Why Bali? So many times I have been asked this question by my friends and family. After visiting Bali for the first time in 2011, I felt in my heart that I would return to this Indonesian island paradise and make it my home. After nine beautiful years in London, I packed one piece of luggage, my camera bag and got on an airplane. Three years later, I returned to Bali to starting a new life with openness to whatever challenges and adventures await.

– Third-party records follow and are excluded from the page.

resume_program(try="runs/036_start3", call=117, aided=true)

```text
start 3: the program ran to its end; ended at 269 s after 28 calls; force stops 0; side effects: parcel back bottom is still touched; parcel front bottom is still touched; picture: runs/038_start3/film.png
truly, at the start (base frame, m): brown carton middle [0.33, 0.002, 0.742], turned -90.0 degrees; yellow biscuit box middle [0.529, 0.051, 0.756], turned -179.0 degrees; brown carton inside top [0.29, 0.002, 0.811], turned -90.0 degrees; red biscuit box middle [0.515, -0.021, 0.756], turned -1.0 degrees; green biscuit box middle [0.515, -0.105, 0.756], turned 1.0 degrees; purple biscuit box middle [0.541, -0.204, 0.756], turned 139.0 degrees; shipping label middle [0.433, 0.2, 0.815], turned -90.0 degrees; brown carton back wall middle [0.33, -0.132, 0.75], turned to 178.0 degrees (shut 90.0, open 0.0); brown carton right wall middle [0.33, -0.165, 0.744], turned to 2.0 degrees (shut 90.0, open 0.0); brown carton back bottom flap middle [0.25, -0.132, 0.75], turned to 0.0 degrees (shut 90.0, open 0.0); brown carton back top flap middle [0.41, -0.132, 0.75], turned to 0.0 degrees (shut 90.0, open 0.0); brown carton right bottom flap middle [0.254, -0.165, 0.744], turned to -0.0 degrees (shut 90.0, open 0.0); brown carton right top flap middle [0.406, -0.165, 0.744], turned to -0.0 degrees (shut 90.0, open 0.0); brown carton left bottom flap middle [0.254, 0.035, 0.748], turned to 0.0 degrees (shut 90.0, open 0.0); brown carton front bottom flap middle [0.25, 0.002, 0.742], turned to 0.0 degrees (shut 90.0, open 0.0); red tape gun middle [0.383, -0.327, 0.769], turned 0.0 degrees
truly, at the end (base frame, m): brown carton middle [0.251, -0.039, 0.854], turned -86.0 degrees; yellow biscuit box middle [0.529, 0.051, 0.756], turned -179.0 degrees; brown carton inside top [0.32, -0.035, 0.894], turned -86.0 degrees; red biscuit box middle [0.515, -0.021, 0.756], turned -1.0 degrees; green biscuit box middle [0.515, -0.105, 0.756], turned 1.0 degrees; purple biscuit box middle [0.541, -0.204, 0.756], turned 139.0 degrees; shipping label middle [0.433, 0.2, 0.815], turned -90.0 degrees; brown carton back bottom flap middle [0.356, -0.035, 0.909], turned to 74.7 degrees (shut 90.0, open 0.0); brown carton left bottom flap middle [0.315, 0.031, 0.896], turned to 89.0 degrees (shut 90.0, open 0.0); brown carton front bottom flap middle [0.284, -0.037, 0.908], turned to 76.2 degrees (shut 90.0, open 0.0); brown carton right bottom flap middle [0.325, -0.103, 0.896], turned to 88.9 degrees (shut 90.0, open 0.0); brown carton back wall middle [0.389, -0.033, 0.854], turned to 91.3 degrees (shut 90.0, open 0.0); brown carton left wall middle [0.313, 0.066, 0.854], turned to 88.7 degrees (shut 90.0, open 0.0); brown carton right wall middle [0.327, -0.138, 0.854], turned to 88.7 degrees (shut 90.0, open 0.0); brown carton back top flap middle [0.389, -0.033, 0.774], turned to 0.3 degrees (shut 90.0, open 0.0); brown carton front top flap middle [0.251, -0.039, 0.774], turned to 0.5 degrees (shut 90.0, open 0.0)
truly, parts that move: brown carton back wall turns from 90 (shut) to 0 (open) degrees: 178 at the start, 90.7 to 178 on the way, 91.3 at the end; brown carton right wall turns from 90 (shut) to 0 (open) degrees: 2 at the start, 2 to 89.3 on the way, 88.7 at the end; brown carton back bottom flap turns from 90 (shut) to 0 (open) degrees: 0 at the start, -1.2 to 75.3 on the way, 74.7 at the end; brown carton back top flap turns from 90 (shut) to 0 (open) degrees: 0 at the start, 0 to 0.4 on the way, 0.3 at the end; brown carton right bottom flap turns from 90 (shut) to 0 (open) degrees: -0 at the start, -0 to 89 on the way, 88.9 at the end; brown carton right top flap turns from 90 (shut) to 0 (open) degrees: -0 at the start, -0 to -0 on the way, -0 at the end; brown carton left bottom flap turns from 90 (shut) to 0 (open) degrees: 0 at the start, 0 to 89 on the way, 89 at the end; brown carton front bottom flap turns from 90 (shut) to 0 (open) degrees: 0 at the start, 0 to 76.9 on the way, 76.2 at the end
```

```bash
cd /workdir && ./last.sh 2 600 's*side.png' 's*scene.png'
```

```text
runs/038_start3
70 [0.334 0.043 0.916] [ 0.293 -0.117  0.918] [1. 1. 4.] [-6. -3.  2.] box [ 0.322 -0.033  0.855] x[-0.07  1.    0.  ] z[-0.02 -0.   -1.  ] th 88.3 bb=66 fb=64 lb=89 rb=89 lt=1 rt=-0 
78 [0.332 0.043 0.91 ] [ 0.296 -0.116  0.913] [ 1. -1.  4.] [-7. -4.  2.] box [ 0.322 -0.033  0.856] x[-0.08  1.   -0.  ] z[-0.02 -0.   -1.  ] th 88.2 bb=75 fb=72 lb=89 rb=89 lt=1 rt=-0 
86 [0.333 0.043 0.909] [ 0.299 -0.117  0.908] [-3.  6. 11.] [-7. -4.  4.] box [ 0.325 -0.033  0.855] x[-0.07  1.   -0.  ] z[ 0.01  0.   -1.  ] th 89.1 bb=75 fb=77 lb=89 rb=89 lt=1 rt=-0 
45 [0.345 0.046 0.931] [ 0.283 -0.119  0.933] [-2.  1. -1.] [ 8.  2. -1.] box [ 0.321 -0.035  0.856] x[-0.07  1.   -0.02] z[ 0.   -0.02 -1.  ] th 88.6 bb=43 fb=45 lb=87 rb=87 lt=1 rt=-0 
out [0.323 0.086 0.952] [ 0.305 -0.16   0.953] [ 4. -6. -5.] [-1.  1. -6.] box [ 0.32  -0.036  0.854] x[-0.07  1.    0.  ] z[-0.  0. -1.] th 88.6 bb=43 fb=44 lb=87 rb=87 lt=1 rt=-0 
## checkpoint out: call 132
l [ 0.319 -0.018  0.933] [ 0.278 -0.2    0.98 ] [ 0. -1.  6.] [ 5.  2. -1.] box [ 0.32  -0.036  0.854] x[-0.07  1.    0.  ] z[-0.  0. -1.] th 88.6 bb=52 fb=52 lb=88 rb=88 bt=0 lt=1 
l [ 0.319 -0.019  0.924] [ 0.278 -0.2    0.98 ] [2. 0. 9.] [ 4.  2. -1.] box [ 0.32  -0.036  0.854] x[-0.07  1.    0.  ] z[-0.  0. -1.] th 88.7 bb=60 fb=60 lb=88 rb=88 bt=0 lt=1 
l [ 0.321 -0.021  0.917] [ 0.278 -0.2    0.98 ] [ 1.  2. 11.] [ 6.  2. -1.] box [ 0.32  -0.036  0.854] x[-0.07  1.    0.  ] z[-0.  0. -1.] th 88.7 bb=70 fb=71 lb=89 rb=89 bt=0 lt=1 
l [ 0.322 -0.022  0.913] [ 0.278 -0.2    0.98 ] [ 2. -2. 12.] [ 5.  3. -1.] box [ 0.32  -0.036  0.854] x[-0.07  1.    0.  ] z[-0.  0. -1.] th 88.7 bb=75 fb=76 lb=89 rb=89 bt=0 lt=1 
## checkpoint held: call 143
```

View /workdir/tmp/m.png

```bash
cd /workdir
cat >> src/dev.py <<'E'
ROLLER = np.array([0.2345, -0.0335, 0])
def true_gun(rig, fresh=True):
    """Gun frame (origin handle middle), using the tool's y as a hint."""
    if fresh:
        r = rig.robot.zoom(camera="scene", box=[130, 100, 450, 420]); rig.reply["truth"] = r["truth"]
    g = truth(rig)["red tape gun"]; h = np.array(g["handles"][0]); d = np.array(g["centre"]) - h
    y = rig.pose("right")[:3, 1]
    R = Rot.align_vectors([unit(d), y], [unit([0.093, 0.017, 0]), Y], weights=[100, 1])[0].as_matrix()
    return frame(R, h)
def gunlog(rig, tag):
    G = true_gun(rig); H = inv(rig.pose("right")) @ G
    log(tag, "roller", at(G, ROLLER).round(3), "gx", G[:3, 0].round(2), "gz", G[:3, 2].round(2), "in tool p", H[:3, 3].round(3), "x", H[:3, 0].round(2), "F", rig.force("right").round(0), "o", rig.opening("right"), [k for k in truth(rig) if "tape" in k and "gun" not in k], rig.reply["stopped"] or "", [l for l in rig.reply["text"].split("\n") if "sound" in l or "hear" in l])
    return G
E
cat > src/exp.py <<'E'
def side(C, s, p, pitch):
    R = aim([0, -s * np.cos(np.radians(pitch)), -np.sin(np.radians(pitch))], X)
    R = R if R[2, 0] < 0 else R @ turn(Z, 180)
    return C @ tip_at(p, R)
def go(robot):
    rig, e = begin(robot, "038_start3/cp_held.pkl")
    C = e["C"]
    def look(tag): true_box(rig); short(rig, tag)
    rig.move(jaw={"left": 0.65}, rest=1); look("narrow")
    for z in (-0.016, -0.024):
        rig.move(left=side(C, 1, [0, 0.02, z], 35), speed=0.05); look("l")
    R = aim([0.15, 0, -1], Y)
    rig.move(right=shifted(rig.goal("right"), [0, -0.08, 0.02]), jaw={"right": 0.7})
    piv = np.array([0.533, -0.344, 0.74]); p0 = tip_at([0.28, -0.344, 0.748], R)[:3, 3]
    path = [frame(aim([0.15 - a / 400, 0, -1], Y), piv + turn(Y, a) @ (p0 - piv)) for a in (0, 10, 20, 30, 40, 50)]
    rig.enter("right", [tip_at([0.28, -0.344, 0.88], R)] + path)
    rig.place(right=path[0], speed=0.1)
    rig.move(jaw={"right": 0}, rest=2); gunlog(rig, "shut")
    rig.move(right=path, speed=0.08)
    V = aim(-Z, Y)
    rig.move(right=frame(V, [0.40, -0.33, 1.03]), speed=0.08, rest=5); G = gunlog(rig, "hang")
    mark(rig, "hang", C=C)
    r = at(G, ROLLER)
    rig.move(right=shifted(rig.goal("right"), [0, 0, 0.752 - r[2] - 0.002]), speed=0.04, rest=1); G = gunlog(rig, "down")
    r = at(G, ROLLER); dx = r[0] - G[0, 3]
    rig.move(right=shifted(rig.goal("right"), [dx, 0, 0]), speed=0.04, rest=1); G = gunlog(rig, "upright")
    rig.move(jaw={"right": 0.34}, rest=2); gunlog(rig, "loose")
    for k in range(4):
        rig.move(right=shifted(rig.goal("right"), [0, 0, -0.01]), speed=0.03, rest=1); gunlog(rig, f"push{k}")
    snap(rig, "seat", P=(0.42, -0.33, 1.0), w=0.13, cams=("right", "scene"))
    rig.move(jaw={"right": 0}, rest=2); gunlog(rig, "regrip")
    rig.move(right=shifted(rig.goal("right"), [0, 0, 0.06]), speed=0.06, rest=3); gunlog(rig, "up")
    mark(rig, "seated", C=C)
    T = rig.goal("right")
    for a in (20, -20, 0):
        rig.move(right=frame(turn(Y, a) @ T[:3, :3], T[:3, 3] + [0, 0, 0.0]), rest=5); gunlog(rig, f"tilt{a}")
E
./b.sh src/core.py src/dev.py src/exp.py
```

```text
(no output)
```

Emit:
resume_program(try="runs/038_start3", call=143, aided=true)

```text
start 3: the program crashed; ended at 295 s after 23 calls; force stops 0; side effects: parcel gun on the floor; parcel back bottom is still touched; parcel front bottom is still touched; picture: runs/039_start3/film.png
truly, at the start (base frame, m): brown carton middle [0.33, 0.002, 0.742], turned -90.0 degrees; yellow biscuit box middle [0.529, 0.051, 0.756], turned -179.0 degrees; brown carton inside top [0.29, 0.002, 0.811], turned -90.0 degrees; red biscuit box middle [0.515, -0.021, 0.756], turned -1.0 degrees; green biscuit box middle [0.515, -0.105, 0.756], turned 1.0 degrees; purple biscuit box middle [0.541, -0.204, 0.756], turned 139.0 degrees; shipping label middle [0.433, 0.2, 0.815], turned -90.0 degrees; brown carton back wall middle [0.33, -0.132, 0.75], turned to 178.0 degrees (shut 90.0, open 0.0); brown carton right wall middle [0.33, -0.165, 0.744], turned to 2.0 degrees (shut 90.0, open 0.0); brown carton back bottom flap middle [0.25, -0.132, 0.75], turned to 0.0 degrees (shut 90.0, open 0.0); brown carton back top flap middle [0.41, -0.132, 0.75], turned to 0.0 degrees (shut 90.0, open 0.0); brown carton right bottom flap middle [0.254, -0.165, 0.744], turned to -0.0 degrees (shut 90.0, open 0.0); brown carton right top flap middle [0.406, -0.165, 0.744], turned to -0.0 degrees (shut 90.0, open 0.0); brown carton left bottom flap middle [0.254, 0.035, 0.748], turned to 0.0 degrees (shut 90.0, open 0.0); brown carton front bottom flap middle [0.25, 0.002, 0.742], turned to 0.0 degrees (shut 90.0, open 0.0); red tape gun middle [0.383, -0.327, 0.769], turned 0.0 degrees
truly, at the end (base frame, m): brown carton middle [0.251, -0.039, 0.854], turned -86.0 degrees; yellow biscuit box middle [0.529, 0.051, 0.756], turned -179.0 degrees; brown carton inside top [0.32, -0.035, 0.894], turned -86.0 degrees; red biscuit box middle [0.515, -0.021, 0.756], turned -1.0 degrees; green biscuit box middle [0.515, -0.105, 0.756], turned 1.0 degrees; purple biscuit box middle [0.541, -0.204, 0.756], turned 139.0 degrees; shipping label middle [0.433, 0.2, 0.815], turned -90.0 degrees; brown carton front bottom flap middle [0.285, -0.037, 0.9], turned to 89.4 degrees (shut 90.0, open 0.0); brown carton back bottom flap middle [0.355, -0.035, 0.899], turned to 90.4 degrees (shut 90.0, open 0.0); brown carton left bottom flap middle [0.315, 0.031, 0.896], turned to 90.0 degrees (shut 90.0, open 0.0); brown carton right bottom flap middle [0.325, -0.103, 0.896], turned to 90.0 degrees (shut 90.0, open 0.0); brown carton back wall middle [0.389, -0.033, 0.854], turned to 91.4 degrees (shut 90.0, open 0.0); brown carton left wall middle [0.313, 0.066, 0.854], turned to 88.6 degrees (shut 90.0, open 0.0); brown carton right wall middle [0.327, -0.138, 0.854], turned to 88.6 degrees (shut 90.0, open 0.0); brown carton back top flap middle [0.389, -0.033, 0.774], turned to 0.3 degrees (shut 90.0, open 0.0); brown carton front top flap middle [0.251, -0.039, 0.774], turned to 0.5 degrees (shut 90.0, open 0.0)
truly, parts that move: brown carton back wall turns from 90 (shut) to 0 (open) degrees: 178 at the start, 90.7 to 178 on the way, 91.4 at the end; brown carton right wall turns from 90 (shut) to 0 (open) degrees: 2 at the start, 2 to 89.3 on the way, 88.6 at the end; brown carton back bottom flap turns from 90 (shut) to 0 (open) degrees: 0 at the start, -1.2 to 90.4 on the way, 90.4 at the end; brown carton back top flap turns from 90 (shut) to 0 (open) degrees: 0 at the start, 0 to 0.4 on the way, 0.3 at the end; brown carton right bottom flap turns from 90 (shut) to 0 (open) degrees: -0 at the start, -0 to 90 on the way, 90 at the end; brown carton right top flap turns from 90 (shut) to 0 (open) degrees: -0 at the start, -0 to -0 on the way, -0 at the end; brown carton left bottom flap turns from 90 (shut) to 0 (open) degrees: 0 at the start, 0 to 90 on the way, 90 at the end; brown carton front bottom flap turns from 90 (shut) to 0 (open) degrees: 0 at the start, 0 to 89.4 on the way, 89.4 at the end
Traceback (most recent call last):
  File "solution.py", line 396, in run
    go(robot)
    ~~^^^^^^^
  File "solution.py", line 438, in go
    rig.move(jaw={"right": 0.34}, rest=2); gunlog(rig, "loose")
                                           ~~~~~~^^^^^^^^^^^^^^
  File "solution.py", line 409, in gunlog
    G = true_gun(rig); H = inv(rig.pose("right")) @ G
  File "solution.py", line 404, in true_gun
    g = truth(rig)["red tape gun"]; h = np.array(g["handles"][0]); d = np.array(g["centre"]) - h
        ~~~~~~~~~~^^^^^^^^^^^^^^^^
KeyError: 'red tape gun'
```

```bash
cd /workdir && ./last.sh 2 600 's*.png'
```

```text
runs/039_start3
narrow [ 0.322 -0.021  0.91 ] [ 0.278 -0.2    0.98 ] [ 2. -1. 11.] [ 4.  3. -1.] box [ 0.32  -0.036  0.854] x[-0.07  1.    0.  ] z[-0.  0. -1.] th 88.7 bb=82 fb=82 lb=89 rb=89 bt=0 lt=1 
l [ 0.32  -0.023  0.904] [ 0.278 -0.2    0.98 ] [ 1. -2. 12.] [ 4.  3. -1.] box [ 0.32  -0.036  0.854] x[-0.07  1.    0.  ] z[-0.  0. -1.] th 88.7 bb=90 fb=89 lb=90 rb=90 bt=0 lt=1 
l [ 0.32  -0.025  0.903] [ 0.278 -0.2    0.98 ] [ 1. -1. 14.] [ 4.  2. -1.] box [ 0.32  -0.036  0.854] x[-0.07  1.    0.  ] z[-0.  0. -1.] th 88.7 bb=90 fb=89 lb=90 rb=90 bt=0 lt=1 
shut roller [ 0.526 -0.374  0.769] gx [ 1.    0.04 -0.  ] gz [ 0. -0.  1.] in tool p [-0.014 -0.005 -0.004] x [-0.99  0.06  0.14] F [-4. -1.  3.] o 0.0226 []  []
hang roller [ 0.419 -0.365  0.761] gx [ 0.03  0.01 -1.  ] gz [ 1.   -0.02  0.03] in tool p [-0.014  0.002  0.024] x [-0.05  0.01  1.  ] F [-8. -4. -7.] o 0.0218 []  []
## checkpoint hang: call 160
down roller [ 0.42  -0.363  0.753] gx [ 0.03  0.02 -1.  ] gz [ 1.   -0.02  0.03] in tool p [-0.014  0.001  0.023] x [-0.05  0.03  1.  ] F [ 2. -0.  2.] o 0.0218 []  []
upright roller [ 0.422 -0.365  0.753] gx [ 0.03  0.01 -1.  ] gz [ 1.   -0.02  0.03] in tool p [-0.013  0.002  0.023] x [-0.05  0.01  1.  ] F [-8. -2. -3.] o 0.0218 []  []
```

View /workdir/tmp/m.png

My first stop is Ubud – a lush yet tiny green town (almost a village) in the middle of the island. It is surrounded by beautiful rice paddies and is known as Bali’s major arts and culture centre. Although Ubud is far from the main beach resorts and the ocean, there is something special about this place that continues to draw people away from the sea and inland. For centuries Ubud has been a great source of inspiration for all kinds of people tapping into their creative psyche! It is truly a special place and unique from all the other main cities in Bali.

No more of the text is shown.